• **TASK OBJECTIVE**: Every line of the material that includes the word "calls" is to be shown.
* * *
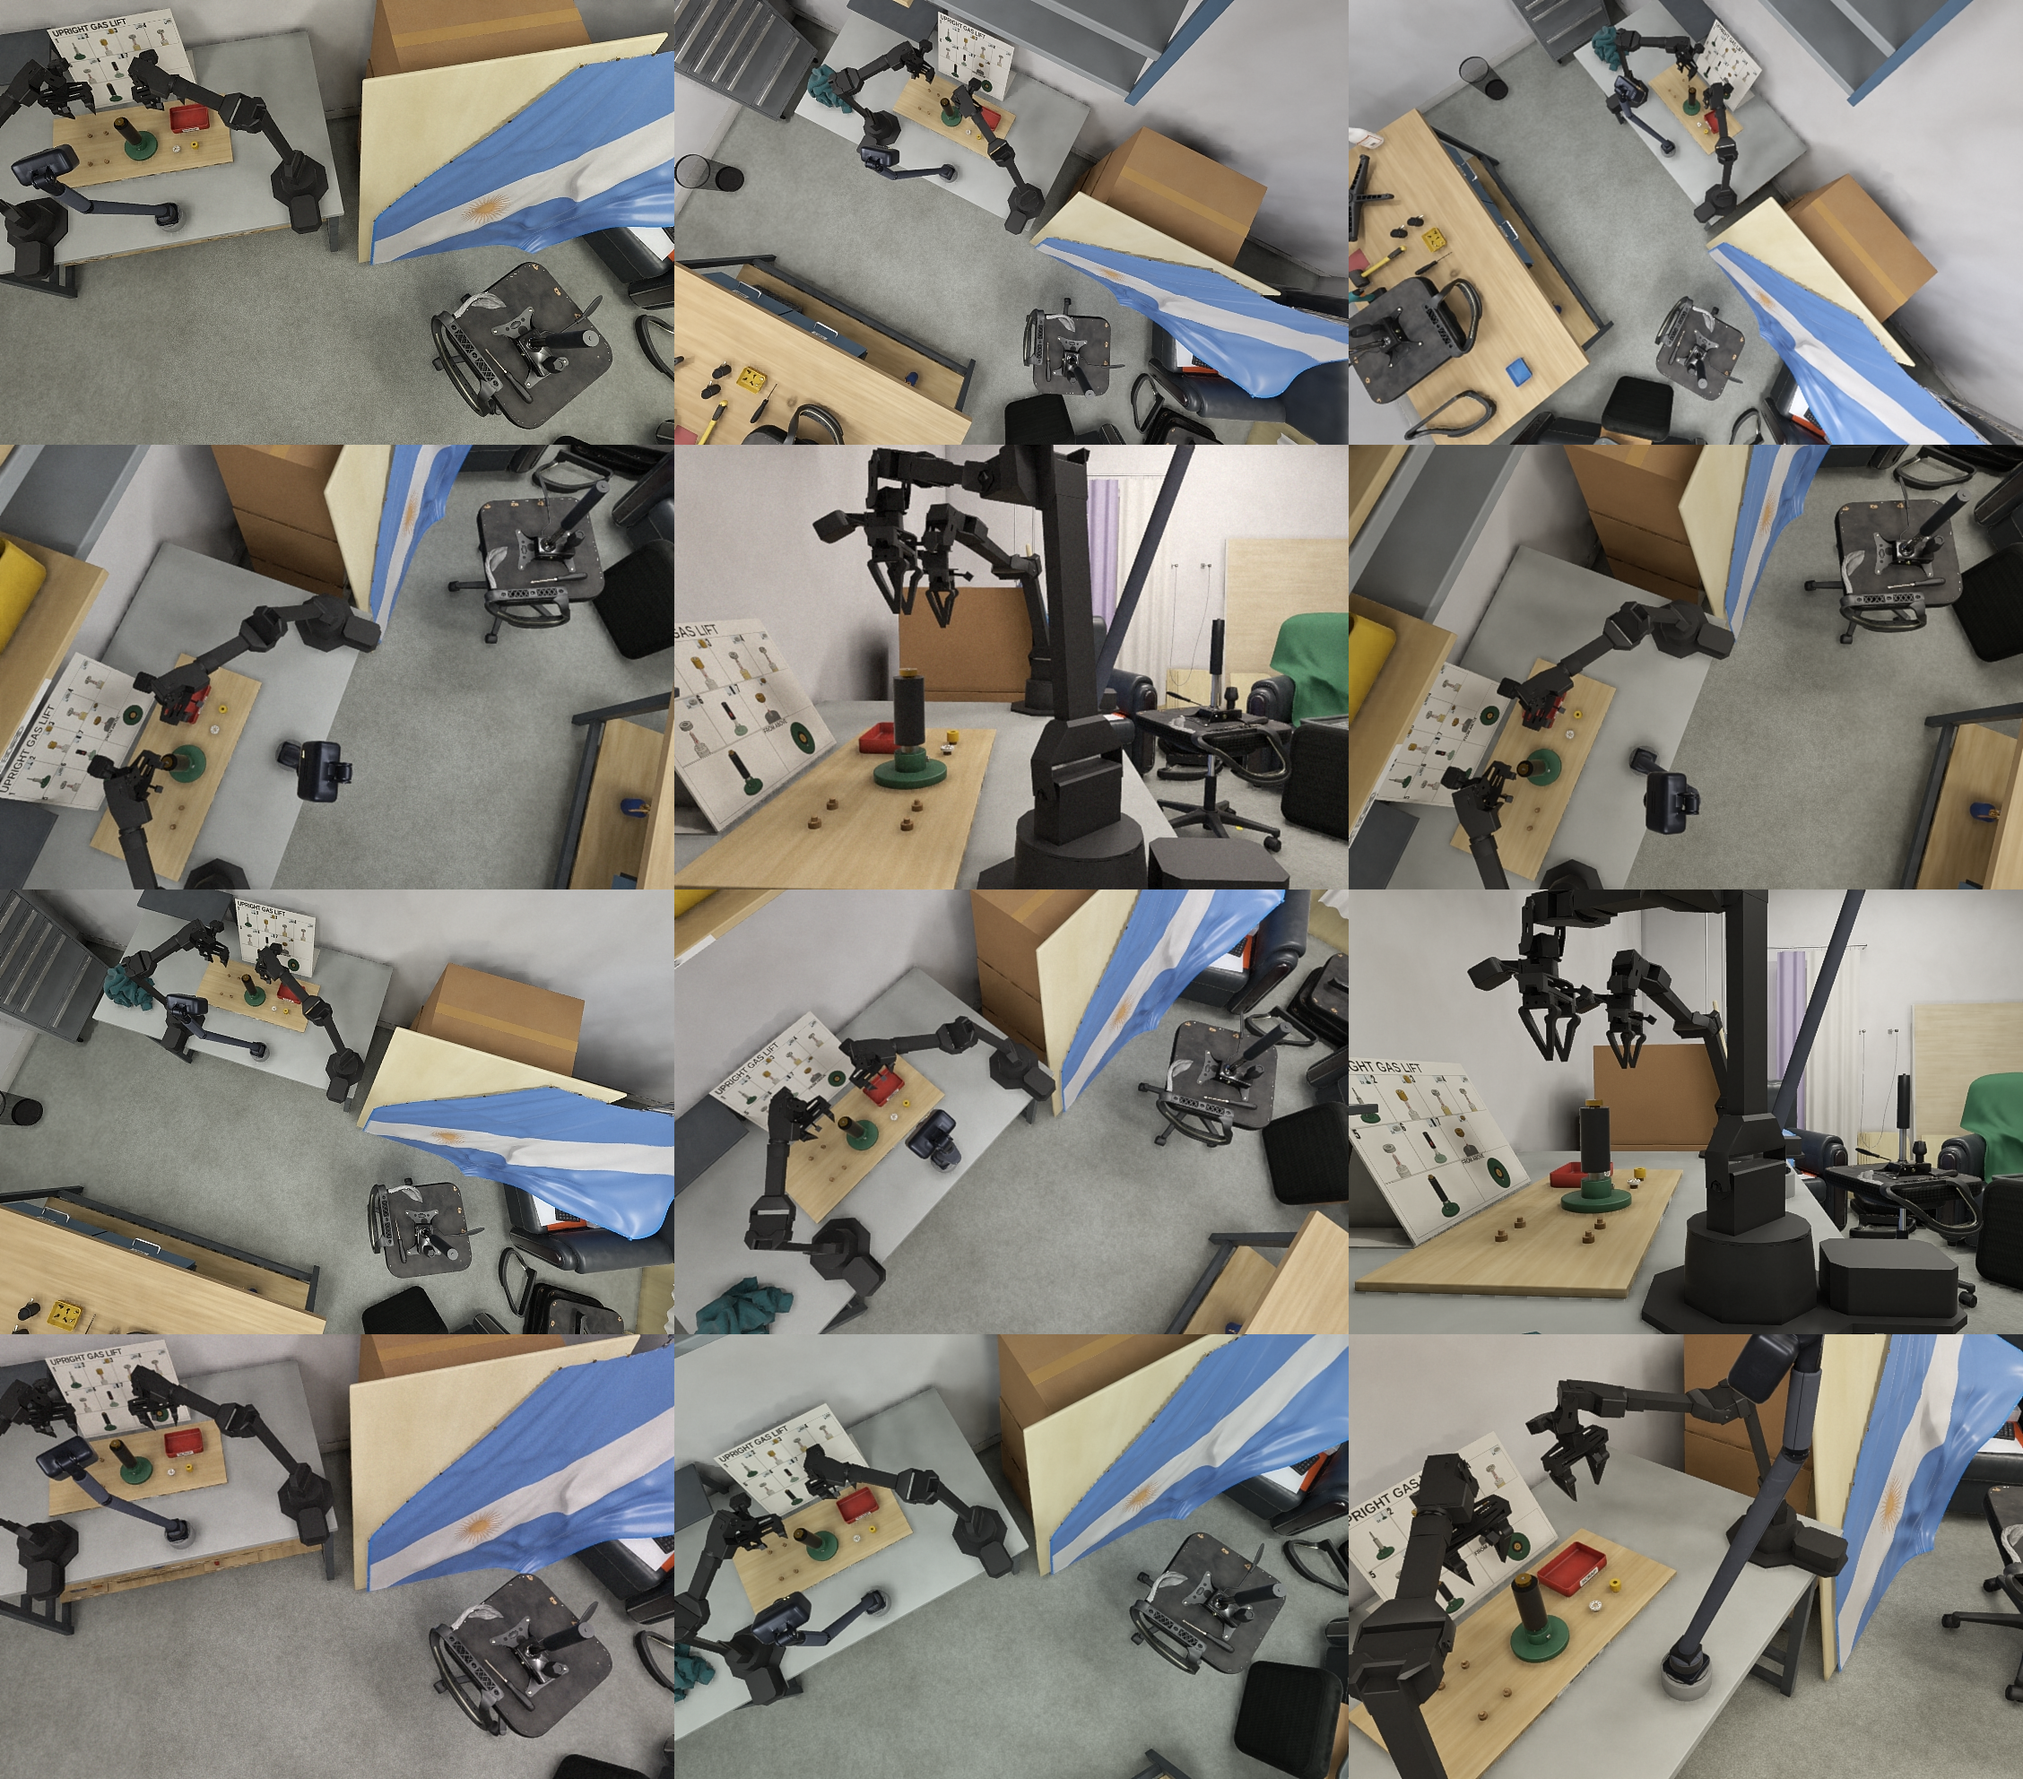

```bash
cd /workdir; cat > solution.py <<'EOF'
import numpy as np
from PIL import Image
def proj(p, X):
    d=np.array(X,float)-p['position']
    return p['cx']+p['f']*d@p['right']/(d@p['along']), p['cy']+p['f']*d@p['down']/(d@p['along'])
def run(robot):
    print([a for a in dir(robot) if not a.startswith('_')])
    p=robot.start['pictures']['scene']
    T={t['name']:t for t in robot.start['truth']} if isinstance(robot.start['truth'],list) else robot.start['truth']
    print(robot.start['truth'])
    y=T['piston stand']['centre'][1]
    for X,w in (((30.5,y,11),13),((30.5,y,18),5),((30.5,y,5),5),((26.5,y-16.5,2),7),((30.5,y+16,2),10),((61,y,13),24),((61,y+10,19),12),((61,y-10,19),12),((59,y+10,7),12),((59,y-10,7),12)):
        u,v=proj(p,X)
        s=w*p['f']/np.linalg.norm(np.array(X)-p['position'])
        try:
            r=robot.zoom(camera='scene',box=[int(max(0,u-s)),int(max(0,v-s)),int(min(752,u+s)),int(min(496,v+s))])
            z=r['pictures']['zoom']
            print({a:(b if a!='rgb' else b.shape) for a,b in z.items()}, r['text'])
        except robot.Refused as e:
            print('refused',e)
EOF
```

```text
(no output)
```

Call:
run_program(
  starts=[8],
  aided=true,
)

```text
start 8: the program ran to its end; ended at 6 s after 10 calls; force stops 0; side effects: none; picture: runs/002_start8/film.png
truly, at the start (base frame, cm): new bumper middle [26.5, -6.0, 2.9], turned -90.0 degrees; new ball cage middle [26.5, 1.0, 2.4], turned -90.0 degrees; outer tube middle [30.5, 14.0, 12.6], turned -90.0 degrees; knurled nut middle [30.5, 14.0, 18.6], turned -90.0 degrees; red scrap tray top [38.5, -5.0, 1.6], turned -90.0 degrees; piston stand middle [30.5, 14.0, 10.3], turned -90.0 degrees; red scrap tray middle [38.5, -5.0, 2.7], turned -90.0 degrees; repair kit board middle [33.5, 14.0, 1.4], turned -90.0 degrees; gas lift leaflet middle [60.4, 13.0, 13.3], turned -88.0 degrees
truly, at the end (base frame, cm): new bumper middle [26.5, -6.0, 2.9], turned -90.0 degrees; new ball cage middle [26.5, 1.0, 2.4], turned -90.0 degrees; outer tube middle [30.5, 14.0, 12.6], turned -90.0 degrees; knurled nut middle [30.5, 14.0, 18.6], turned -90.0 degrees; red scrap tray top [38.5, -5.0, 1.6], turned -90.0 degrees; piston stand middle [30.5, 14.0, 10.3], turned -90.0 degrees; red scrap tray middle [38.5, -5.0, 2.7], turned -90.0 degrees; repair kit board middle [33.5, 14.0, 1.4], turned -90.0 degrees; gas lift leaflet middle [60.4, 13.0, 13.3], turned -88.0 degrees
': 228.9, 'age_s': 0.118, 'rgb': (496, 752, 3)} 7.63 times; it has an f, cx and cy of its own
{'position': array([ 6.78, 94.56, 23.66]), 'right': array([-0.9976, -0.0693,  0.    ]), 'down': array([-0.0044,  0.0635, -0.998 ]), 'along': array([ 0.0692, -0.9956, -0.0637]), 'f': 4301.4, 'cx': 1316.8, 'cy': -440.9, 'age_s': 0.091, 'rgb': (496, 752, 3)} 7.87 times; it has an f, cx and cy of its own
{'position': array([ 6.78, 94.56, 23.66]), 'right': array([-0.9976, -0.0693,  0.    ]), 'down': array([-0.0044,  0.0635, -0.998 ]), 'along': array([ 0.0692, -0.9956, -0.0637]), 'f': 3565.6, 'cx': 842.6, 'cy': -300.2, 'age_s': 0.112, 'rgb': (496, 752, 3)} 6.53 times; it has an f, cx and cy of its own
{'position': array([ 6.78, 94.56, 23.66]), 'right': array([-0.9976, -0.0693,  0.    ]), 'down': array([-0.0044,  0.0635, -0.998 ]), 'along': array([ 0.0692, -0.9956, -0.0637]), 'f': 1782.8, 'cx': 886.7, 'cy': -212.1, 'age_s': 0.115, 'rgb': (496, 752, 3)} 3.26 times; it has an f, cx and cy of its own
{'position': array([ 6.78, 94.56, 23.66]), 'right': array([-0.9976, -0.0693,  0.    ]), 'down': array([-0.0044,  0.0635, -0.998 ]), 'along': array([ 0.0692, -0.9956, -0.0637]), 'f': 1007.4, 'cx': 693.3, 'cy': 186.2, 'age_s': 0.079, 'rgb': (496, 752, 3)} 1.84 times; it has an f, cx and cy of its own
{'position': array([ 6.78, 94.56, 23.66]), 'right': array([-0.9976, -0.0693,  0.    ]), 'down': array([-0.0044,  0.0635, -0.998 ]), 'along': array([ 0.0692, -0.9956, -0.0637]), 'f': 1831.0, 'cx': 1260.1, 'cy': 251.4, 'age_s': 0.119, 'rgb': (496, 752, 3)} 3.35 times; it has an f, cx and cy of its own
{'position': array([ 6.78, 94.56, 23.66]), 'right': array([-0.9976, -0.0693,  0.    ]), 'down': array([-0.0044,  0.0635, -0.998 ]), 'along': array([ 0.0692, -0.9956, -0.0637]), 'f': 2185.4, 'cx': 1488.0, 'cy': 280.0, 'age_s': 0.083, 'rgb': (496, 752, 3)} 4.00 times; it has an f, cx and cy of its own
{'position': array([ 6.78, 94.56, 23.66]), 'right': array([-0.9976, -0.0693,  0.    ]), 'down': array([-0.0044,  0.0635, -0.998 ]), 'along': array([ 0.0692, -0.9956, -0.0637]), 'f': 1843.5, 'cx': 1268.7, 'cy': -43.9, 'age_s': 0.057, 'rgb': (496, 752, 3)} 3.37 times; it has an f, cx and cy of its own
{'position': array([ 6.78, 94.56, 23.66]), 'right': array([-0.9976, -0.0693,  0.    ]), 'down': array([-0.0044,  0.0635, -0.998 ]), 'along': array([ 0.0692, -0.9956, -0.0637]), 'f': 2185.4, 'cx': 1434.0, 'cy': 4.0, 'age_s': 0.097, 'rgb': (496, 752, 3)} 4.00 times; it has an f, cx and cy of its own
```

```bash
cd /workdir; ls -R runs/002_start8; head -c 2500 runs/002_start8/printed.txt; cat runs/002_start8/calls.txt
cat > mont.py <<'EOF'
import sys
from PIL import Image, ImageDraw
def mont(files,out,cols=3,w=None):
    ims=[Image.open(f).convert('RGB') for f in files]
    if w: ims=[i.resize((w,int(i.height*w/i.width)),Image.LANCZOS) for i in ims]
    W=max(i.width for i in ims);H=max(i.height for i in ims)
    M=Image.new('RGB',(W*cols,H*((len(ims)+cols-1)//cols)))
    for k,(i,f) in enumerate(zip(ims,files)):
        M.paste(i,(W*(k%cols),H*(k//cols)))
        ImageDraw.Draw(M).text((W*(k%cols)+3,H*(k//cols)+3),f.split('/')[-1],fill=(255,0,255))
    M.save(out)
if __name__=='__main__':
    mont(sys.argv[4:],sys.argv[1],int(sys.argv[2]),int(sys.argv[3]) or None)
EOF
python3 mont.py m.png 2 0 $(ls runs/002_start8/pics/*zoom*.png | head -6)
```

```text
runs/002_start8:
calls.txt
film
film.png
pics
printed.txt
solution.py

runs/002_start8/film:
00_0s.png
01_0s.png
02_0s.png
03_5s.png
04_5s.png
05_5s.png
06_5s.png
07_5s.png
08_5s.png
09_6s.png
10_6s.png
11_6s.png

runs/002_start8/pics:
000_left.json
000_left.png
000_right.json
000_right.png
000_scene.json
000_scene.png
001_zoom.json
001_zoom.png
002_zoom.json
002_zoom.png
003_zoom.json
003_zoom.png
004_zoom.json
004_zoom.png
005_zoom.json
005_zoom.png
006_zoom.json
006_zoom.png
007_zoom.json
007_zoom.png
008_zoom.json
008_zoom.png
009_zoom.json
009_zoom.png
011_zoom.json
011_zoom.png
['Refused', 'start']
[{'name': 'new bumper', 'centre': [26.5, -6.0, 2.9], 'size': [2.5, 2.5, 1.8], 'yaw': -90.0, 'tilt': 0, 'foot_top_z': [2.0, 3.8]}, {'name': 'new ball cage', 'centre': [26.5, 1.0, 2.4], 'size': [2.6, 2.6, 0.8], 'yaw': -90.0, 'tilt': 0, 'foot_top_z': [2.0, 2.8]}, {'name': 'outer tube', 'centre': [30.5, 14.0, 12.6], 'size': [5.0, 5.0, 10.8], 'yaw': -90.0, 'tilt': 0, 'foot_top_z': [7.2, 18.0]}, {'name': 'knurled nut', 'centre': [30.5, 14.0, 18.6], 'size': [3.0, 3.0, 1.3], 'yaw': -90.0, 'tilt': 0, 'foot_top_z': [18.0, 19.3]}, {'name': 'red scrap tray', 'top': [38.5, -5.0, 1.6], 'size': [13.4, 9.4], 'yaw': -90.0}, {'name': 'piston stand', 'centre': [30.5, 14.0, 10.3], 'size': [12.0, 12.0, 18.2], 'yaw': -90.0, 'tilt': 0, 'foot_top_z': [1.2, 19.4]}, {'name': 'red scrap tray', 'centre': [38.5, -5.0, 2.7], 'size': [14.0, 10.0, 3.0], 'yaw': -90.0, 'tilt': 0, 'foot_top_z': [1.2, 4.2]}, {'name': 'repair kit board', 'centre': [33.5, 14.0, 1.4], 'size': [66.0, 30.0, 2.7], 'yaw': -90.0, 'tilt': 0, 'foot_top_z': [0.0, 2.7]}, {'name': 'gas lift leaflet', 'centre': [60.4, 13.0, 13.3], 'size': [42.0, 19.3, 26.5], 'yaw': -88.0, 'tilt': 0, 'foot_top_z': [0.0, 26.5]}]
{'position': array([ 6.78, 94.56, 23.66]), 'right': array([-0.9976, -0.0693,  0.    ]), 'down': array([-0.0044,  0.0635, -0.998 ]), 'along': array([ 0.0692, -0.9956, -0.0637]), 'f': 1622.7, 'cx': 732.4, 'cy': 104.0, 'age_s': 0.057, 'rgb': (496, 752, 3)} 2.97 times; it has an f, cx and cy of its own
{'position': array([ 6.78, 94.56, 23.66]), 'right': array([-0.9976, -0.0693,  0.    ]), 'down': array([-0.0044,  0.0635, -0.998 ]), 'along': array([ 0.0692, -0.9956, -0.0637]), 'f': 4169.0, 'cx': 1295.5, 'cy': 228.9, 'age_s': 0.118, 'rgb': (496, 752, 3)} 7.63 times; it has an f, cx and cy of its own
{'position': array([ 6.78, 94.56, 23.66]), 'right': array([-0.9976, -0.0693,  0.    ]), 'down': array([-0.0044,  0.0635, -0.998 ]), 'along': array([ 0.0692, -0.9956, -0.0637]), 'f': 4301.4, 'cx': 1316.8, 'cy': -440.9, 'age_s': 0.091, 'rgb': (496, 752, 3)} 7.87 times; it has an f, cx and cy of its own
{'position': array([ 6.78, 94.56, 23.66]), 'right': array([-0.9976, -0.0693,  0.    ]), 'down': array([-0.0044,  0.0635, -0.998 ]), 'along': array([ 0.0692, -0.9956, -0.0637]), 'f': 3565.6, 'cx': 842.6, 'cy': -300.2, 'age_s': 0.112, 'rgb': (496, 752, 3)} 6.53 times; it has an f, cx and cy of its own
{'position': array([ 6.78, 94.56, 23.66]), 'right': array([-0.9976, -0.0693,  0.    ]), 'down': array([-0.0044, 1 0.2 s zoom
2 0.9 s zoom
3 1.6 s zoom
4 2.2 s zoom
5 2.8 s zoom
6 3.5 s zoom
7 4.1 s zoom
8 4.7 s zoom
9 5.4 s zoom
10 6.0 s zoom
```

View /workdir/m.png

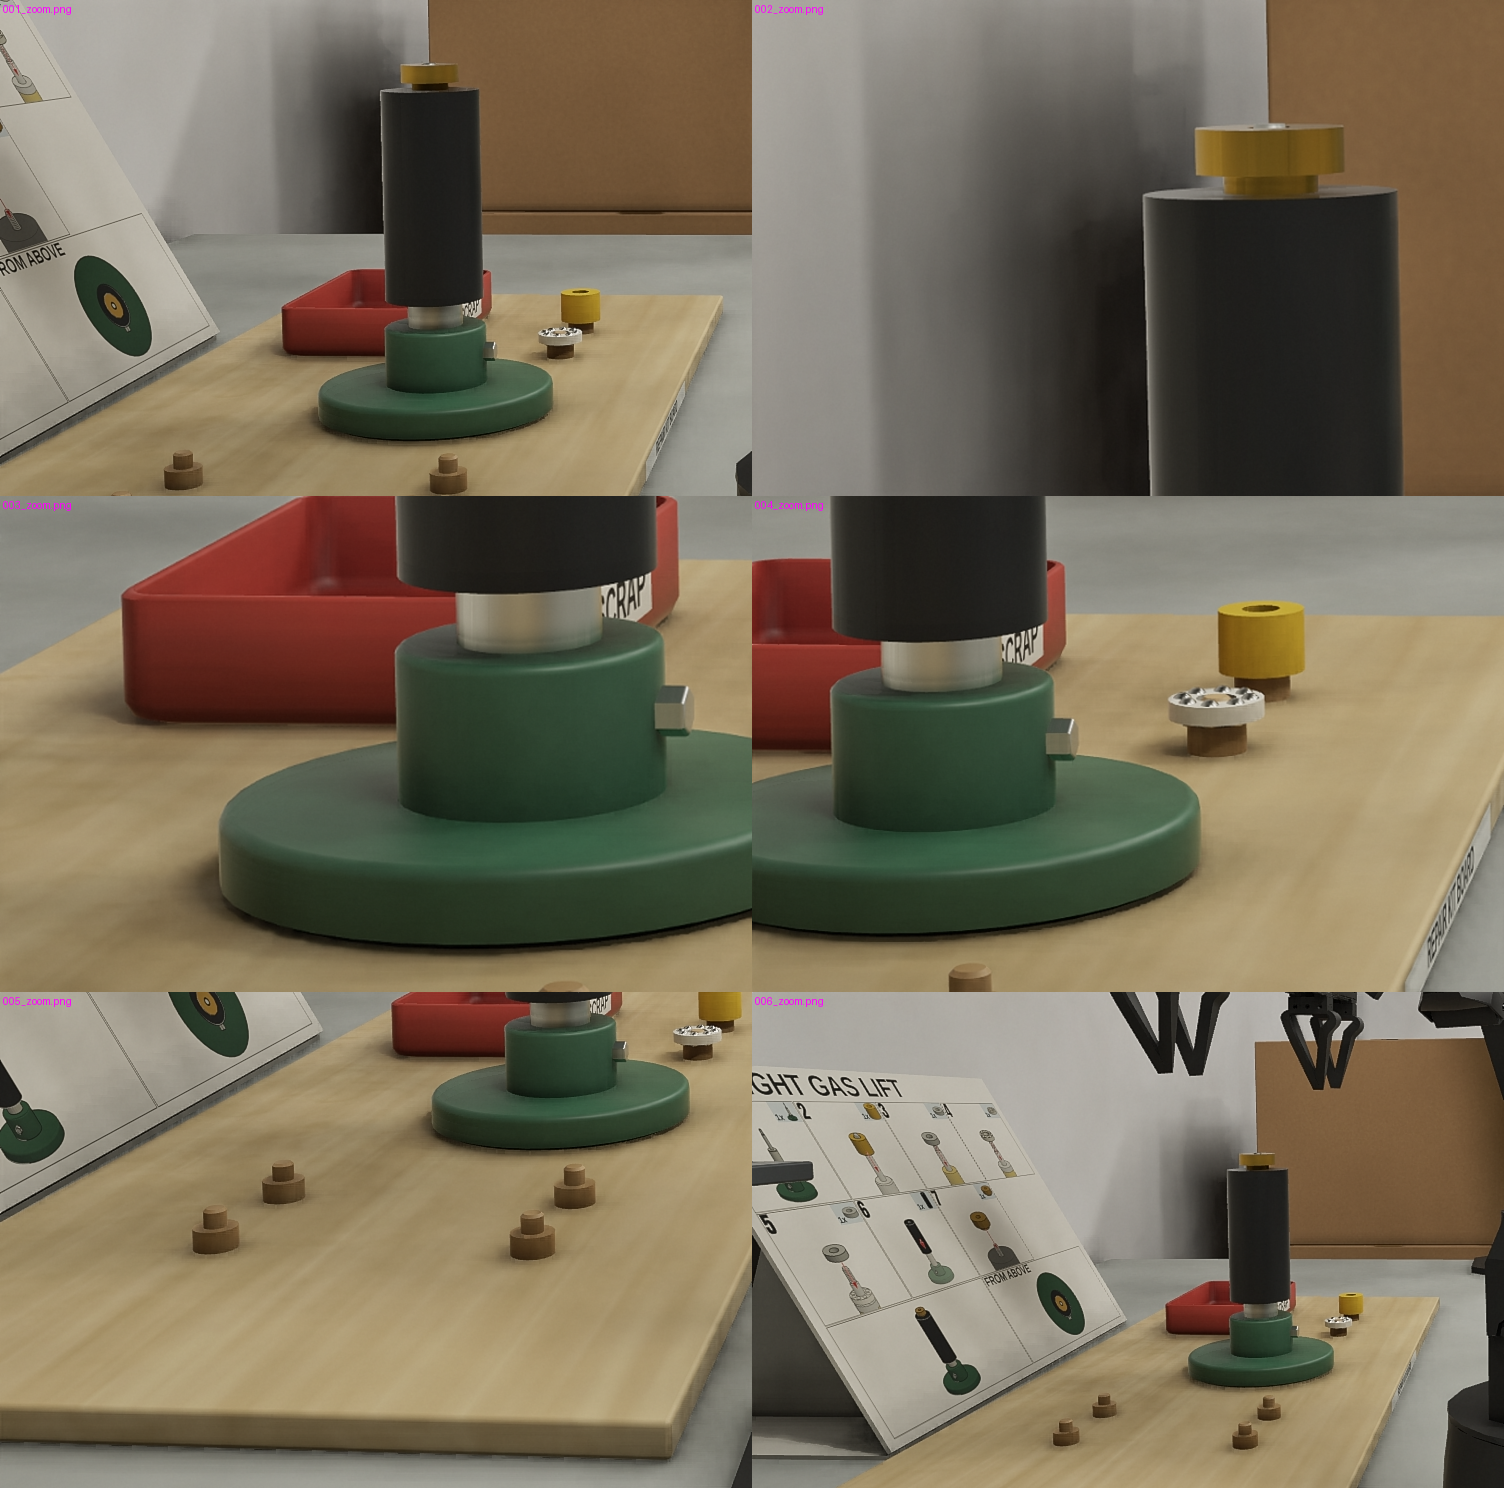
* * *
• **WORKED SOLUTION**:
start 8: the program ran to its end; ended at 6 s after 10 calls; force stops 0; side effects: none; picture: runs/002_start8/film.png
cd /workdir; ls -R runs/002_start8; head -c 2500 runs/002_start8/printed.txt; cat runs/002_start8/calls.txt
calls.txt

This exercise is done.